Active immunity has the following characteristics:
- It involves the production of antibodies and memory cells by the individual`s own immune system. Antibodies are proteins that bind to specific antigens and mark them for destruction by other immune cells. Memory cells are long-lived cells that remember the antigen and can quickly mount a stronger response upon re-exposure.
- It requires time to develop. The first exposure to a pathogen or its antigen triggers a primary immune response, which takes days or weeks to reach its peak. However, if the same pathogen or antigen is encountered again, the memory cells initiate a secondary immune response, which is faster and more effective than the primary response.
- It is long-lasting and can provide lifelong protection. The memory cells produced during active immunity can persist for years or even decades in the body, ready to respond to any future exposure to the same pathogen or antigen. This is why some diseases, such as chickenpox or measles, usually occur only once in a lifetime.
- It can have side effects. Active immunity can sometimes cause adverse reactions, such as fever, inflammation, pain, or allergic responses. These are usually mild and temporary, but in rare cases they can be severe or even life-threatening. Moreover, active immunity can also lead to autoimmune diseases, in which the immune system mistakenly attacks the body`s own tissues.

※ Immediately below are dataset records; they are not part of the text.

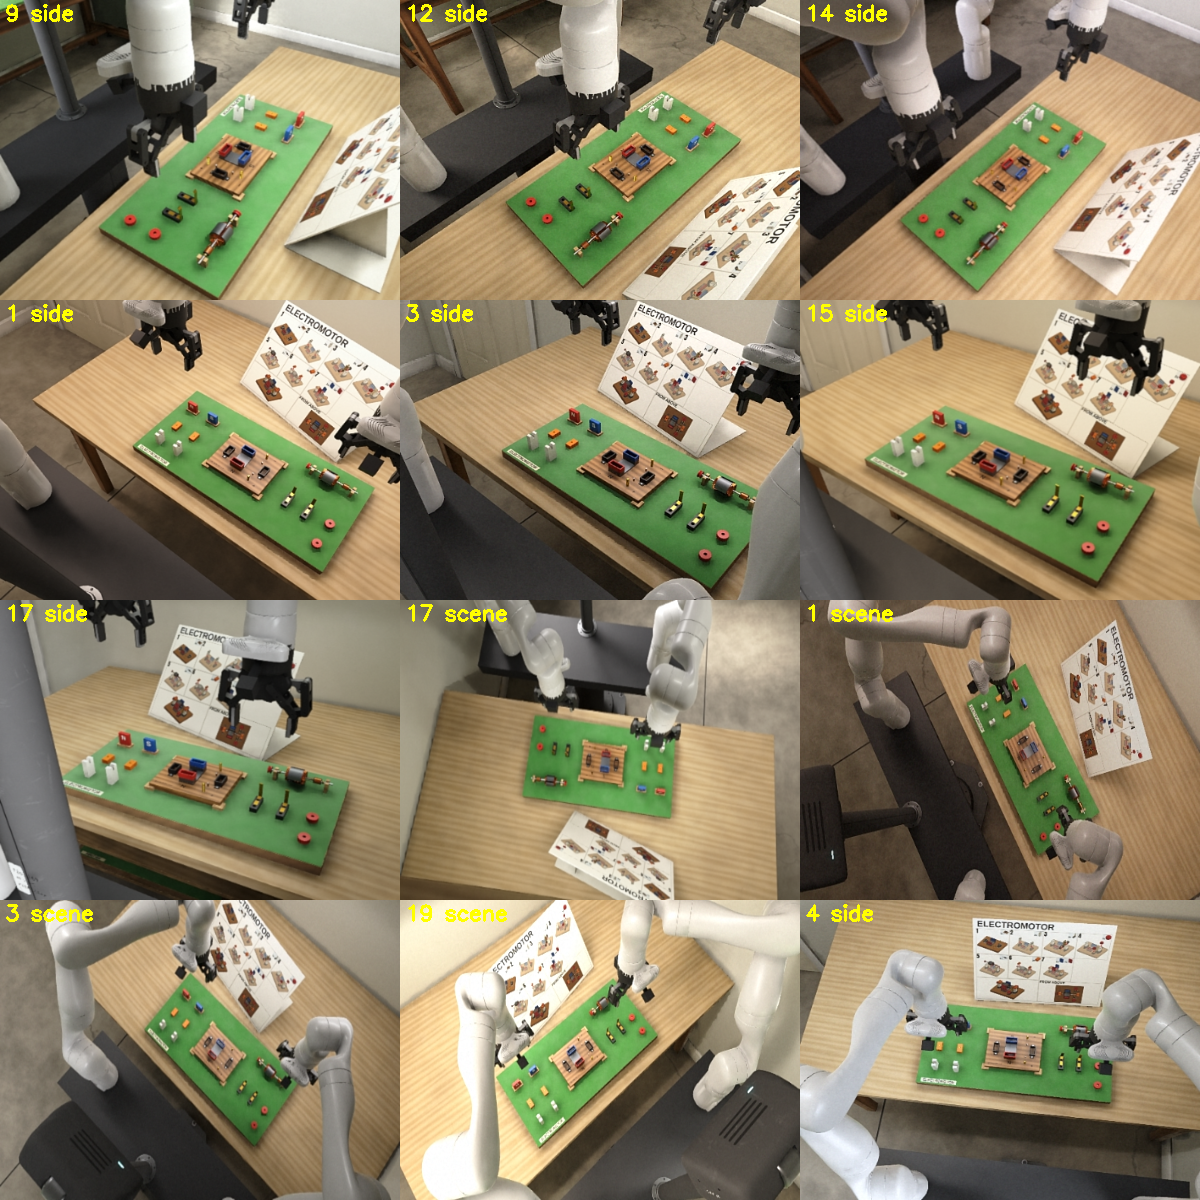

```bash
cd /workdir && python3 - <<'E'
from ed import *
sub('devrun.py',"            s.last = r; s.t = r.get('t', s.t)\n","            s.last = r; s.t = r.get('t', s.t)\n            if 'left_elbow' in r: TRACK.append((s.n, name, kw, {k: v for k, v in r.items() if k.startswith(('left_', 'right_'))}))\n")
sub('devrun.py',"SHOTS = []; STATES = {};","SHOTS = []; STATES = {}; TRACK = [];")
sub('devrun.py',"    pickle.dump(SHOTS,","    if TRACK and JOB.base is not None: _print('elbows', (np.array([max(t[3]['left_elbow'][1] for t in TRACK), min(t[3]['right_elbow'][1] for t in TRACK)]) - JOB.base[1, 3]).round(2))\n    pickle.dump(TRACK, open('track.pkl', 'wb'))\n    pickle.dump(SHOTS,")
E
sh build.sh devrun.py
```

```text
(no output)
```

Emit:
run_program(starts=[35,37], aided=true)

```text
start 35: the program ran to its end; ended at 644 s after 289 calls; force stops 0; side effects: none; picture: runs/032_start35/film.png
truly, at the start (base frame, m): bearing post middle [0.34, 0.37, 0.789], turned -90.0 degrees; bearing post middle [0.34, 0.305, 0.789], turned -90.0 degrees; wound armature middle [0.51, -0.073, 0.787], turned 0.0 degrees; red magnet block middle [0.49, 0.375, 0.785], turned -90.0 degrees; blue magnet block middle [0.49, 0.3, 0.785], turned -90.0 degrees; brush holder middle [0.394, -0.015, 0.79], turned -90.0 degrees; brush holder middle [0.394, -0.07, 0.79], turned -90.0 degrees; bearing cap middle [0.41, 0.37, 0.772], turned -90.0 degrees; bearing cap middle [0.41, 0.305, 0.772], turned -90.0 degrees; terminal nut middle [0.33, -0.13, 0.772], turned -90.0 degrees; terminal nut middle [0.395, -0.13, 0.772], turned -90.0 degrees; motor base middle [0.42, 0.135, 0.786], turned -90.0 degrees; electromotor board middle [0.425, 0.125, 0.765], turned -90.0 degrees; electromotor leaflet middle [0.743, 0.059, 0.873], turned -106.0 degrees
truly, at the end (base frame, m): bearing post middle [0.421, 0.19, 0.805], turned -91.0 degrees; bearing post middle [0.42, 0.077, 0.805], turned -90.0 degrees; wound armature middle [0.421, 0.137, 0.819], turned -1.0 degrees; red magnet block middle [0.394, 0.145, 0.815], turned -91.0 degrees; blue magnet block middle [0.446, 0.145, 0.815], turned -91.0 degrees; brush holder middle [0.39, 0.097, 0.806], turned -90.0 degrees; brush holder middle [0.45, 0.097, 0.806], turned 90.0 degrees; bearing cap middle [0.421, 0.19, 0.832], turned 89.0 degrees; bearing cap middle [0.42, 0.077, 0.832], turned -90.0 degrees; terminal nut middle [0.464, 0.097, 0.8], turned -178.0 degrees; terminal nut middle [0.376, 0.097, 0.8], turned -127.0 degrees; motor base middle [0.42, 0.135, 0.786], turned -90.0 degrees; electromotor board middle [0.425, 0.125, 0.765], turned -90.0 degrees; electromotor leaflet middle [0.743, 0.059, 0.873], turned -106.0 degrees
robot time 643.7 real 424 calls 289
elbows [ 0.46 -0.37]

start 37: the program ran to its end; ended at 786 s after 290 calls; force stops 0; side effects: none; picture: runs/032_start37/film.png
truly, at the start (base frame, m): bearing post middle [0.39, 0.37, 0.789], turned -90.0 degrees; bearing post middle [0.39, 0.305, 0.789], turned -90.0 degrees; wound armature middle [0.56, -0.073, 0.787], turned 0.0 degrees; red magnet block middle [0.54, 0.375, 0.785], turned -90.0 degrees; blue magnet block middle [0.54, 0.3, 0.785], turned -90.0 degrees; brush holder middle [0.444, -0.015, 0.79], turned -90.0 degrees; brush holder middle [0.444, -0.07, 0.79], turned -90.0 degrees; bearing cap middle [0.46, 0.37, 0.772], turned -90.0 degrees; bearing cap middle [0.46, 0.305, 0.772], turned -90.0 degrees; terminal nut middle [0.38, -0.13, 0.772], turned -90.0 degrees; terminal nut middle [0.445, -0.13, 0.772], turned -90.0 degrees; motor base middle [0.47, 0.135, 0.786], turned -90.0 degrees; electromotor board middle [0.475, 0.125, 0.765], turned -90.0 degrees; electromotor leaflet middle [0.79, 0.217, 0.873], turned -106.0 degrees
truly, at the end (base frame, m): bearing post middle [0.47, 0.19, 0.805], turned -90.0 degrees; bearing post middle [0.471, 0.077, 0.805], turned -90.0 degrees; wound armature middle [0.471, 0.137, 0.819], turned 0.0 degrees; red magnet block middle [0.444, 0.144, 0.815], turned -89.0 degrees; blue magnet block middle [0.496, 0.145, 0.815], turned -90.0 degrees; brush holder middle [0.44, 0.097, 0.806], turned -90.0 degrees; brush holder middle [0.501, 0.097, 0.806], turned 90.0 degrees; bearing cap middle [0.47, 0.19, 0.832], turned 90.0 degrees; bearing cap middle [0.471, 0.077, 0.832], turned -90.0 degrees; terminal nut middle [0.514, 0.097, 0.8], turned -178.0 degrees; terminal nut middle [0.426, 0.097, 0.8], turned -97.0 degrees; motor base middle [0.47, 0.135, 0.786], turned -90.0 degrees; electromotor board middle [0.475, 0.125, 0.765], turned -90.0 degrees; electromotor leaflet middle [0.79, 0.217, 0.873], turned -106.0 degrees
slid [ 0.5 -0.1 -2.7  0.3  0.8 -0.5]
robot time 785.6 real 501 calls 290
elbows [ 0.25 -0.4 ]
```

Active immunity can be classified into two types: natural active immunity and artificial active immunity. Both types involve exposure to an antigen and the subsequent production of antibodies and memory cells by the immune system. However, the source and mode of exposure differ in each type.
Natural active immunity
Natural active immunity is the immunity that is acquired when an individual is exposed to a live pathogen, either clinically or subclinically, through natural infection. This means that the individual develops the disease and symptoms, and then recovers from it. As a result of the infection, the immune system generates a primary response against the pathogen and produces memory cells that can recognize and eliminate the same pathogen in the future. Natural active immunity is usually long-lasting and can confer lifelong protection against some diseases.
For example, when a person gets infected with chickenpox virus (varicella-zoster virus), they develop a rash and fever for a few days or weeks. After recovering from the infection, they become immune to chickenpox for the rest of their life. This is because their immune system has learned to recognize and destroy the chickenpox virus if it ever encounters it again.
Artificial active immunity
Artificial active immunity is the immunity that is acquired when an individual is exposed to an antigen that is derived from a pathogen, but does not cause the disease. This type of exposure is deliberate and induced by immunization or vaccination. Vaccination involves introducing a weakened, killed, or inactivated form of a pathogen or its components into the body to stimulate the immune system to produce antibodies and memory cells against it. Artificial active immunity also takes time to develop, but it can provide long-term or lifelong protection against some diseases.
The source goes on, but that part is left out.